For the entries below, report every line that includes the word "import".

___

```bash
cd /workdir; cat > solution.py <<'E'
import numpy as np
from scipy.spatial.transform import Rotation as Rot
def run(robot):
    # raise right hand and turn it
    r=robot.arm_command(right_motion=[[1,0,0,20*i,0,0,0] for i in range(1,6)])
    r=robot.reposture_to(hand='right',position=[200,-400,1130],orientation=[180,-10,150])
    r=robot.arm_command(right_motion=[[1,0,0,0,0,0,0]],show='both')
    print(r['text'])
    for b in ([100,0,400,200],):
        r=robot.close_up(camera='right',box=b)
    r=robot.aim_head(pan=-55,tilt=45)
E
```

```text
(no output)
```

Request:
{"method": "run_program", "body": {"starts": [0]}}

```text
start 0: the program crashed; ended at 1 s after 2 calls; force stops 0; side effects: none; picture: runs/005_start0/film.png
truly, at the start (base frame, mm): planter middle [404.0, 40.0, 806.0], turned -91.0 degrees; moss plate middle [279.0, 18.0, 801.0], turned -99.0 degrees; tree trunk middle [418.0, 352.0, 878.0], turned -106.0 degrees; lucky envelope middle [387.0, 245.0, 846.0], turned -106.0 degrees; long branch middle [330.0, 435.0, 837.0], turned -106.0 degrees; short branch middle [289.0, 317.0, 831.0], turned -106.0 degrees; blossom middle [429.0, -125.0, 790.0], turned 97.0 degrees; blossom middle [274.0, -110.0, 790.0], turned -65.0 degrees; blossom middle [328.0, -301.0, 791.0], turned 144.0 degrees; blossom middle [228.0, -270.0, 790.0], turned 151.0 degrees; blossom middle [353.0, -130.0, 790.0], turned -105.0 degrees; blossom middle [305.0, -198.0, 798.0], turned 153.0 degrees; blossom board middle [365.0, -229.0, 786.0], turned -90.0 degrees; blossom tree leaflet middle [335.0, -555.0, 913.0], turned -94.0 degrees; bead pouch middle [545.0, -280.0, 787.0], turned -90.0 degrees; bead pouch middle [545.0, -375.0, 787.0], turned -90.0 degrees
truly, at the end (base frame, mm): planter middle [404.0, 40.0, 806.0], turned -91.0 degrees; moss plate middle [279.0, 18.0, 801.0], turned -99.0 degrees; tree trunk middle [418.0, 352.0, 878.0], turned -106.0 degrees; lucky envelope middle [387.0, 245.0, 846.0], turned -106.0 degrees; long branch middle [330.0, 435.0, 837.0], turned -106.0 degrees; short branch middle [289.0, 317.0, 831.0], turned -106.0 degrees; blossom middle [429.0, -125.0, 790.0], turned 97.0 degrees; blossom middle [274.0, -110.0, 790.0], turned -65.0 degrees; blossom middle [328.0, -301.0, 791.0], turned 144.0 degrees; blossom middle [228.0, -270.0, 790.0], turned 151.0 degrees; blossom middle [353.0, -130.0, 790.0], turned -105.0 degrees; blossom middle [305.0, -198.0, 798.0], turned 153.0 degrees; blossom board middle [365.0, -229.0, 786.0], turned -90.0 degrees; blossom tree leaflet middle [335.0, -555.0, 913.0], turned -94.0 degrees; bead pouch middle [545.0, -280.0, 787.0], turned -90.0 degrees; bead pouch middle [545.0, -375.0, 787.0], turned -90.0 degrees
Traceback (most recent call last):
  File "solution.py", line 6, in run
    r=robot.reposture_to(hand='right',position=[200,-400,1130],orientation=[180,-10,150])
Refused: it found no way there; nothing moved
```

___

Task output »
import numpy as np
from scipy.spatial.transform import Rotation as Rot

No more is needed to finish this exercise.